McDade, a senior judge who took Cook’s case after Southern District judges recused themselves, rejected an 18 month sentence on Feb. 26.

He set a sentencing hearing for March 28, and asked for notice of a new plea agreement by March 19.

Neither Cook nor U.S. Attorney Stephen Wigginton knows what sentence would satisfy McDade, because judges cannot involve themselves in plea negotiations.

Critics of plea agreements worry that judges approve them too easily, but some judges surprise the critics.

Los Angeles Superior Court judge Stephen Marcus rejected two agreements providing no time and 90 days for former Glendale mayor and embezzler John Drayman.

On March 12, after the second rejection, prosecutors announced that Drayman agreed to serve a year behind bars.

In January, judge Robert Gerety of Orange Superior Court in Chelsea, Vt., rejected 90 days for a man who fired three rifle shots into a moving car.

In February, judge Mary Hoak of Grand County, Colo., rejected a year for a man who caused a fatal crash while driving under the influence.

Hoak found that the agreement diminished the seriousness of the crime and sent a wrong message.

A review of court cases turned up no instance of a defendant suing a judge for rejecting a plea agreement.

A defendant once alleged vindictiveness against a judge for the sentence he imposed after rejecting an agreement and holding trial, but the claim failed.

An article in Harvard Law Review, in 2004, illuminated the peculiar nature of plea bargaining in drug crimes.

Harvard professor William Stuntz wrote, “In most cases, the point of threatening a harsh post trial sentence is to induce a guilty plea.”

“In drug cases, the government often has another goal: to get information,” Stuntz wrote.

“Something important follows from that goal: defendants who have the most information to sell get the biggest discount.

“In a system like ours that rewards snitches generously, some defendants will be punished very harshly – nominally for their crimes, but actually for not having the kind of information one gets only by working at high levels of criminal organizations.”

He wrote that federal criminal code probably covers more behavior than any state’s criminal code, with less political obligation and better funding.

“Which means the law that federal prosecutors make is much more likely to flow from the prosecutors’ preferences than from the voters’,” he wrote.

“Prosecutors are not like civil plaintiffs.
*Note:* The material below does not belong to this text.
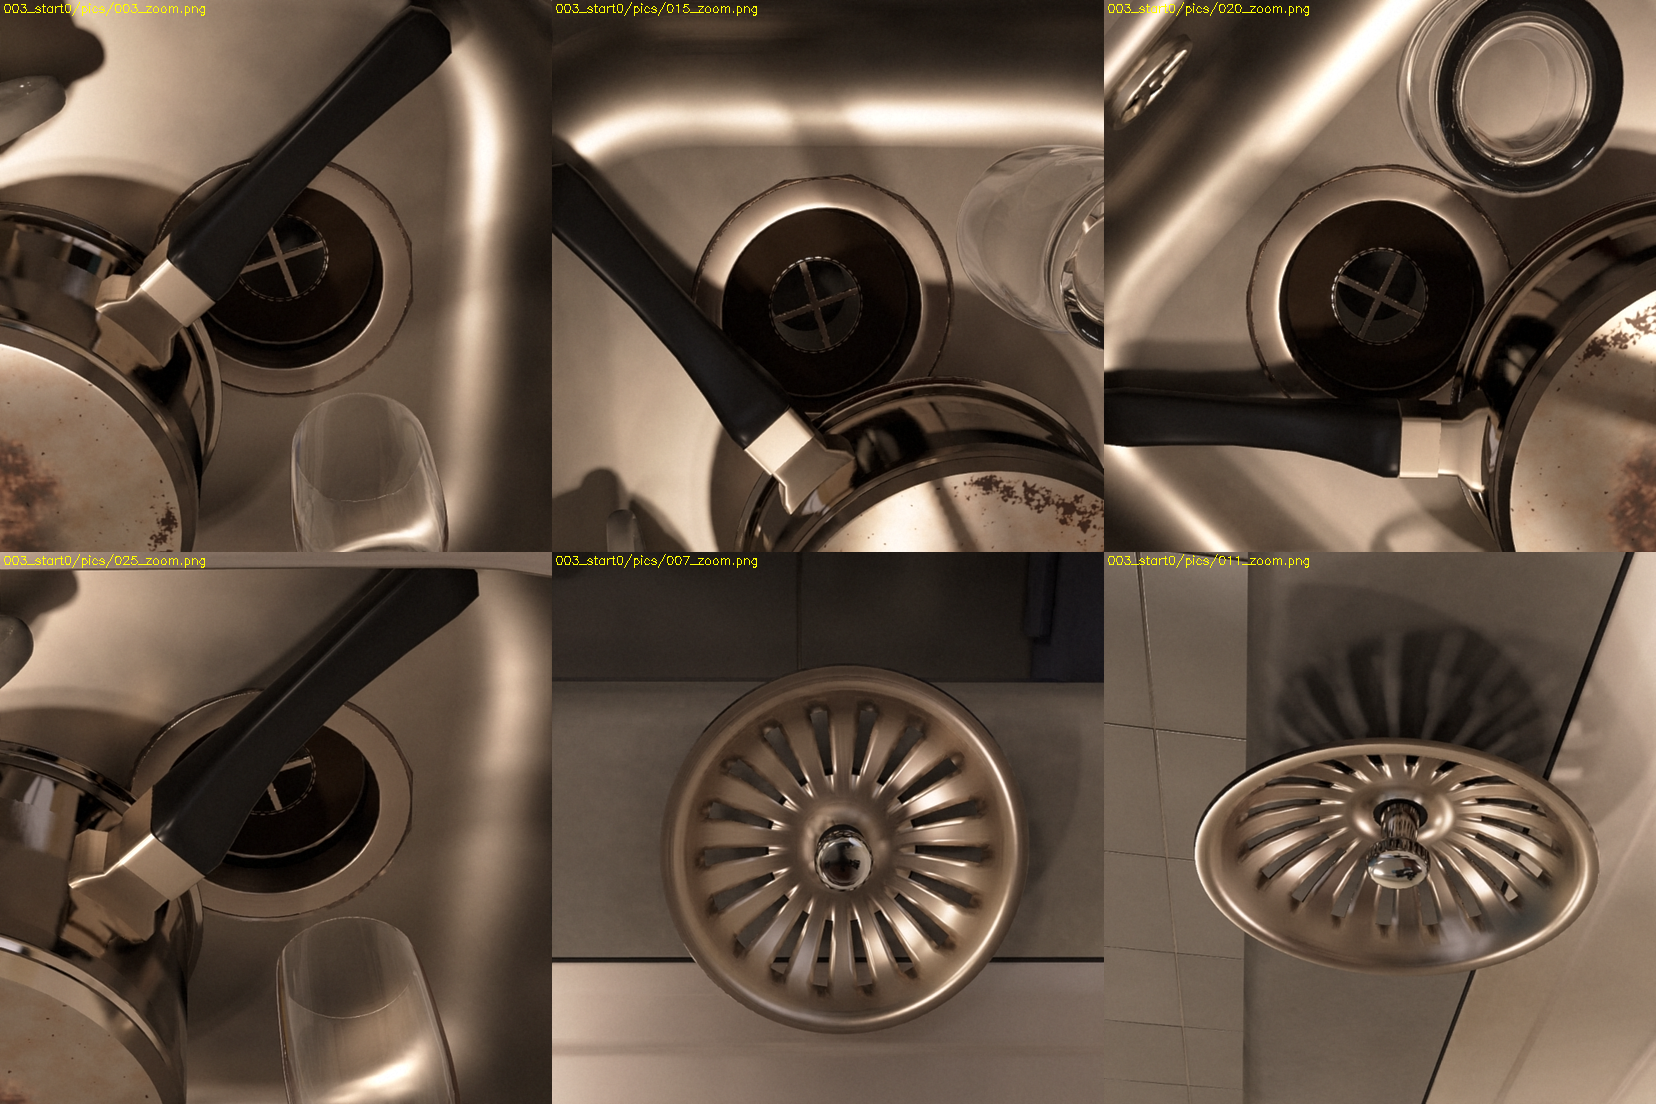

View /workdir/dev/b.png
They are not paid by the conviction, with bonuses for each additional month the defendant spends in prison.”

He wrote that when a sentence reaches the level a prosecutor prefers, adding time offers no benefit to the prosecutor.
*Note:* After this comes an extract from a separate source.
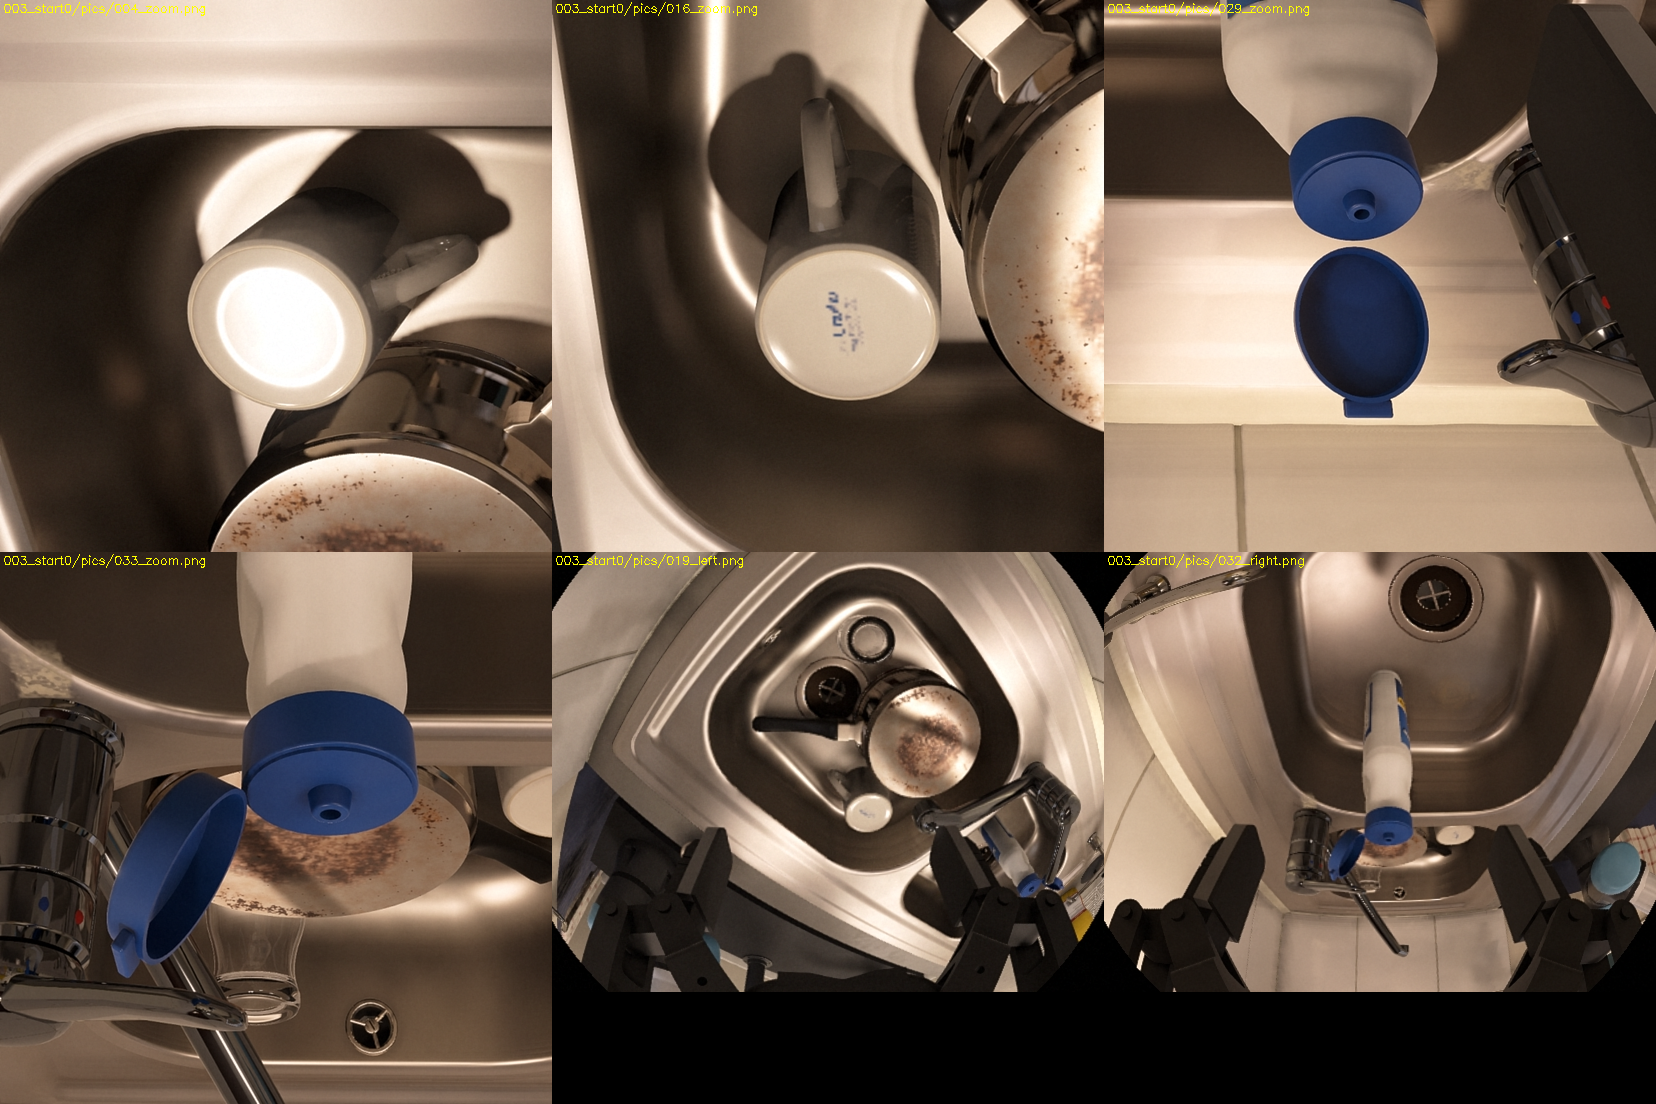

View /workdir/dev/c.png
“Indeed, prosecutors may actually value extra prison time negatively,” Stuntz wrote.

He wrote that “however prosecutors define their preferred sentence, there is no good reason to assume that their preference is always for the harshest sentence they can possibly get.”
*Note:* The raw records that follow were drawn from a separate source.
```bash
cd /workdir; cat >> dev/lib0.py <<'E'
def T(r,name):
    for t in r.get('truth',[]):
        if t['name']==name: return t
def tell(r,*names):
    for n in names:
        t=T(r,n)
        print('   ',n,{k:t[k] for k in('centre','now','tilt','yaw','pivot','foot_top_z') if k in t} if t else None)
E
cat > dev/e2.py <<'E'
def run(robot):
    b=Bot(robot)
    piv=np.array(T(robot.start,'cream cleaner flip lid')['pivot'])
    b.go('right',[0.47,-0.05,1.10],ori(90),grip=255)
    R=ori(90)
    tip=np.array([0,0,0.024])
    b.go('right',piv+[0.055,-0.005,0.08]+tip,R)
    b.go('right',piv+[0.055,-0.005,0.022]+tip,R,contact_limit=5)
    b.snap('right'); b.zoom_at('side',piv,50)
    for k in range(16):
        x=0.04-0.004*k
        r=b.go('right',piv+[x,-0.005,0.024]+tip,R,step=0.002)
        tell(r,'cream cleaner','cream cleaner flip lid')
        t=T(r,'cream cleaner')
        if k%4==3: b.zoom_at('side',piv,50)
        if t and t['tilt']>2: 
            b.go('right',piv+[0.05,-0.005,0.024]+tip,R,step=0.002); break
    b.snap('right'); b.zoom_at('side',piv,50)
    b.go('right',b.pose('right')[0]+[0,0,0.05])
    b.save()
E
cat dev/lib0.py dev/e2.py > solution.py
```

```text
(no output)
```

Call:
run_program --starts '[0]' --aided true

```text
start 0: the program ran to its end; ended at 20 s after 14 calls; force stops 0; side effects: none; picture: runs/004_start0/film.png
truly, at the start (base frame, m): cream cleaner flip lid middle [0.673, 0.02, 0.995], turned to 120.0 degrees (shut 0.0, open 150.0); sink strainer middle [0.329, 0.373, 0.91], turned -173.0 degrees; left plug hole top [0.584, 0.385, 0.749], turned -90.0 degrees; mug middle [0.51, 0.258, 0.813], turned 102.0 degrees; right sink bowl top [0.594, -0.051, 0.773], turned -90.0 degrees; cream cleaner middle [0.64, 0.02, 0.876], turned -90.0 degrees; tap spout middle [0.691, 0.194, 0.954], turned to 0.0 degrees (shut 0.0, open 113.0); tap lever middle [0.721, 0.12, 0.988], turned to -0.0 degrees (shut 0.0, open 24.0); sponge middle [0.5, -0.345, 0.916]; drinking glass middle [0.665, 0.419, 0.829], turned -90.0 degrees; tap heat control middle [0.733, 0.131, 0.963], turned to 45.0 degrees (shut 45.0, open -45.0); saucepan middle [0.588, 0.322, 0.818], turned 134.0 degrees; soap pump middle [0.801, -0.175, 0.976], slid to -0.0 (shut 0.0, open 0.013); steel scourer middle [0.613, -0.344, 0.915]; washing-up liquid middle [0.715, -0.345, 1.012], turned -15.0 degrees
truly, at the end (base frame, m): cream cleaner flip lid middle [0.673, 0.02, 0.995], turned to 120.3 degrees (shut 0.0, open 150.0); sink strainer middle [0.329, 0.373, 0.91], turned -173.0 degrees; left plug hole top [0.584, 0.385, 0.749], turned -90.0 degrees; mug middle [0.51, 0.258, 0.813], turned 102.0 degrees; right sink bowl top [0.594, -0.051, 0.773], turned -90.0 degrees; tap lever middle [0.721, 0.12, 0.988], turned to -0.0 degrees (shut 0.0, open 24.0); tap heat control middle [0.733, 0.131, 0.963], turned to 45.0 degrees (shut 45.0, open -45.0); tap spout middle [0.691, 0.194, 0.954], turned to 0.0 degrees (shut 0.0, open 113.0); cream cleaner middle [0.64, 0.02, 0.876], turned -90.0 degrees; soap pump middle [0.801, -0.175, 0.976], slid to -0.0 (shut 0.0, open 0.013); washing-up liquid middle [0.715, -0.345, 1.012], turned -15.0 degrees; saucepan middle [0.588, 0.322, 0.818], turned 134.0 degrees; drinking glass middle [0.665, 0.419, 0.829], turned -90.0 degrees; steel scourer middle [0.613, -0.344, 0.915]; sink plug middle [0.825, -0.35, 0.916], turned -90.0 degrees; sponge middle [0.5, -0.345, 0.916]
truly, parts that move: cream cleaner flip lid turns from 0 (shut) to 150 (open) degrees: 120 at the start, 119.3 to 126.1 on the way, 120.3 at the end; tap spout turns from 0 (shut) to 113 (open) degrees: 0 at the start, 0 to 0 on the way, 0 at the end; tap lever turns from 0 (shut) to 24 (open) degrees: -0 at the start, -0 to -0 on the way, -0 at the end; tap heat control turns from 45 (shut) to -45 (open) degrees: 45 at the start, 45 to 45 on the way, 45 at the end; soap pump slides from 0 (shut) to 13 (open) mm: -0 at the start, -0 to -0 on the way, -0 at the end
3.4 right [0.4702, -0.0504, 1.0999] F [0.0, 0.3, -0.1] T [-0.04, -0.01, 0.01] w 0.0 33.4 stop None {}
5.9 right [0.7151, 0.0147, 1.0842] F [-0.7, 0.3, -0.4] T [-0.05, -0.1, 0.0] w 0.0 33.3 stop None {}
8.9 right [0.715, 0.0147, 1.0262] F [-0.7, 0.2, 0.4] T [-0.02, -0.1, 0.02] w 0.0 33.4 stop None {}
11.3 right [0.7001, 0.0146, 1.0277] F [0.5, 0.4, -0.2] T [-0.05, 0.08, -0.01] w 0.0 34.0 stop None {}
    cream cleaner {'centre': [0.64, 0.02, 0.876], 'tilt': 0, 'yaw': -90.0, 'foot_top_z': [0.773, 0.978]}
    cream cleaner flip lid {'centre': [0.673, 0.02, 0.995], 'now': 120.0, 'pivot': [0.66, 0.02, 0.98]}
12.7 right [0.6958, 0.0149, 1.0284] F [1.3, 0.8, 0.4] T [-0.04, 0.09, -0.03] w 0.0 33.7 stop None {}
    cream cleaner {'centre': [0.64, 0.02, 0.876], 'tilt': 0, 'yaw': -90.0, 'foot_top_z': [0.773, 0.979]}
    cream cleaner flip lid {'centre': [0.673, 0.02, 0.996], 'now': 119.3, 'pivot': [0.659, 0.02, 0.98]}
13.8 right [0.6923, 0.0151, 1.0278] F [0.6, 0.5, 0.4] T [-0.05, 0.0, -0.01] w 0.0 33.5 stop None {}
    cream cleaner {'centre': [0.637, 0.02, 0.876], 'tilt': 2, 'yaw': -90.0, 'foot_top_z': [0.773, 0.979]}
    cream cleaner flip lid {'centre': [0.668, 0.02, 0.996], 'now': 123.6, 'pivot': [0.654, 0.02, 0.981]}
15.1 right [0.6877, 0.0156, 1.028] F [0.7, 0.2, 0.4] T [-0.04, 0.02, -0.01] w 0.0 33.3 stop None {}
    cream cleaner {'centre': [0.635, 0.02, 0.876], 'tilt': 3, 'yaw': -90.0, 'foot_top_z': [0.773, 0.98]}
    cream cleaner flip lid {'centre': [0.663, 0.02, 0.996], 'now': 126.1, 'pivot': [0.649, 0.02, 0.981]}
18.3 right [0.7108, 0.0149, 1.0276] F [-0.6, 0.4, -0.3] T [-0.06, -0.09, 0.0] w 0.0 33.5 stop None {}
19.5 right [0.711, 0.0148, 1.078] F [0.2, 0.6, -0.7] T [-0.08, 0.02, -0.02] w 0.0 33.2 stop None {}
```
In 2007, in DePaul Law Review, Vanderbilt University professor Nancy King wrote that courts have tolerated banishment, castration, and sterilization in plea bargains.

“Because offense definitions overlap, and no judge can force a prosecutor to charge any particular offense, mandatory sentences are routinely avoided by negotiation,” she wrote.

“With such a broad range of offenses and penalties to choose from, parties may first agree upon a sentence and then find the offense that fits.”

King called on judges to reject agreements that undercut important public interests.

She recommended “independent pre-sentence reports, prepared from adequately funded investigations and available to the judge prior to the approval of plea agreements.”

McDade proceeded the way King recommended.

He accepted Cook’s guilty plea in November, telling Cook he would not accept the plea agreement until he read a report from a probation officer.

McDade signaled trouble for the agreement in January, by ordering a supplemental report on the effect of Cook’s misconduct on public respect for the judiciary.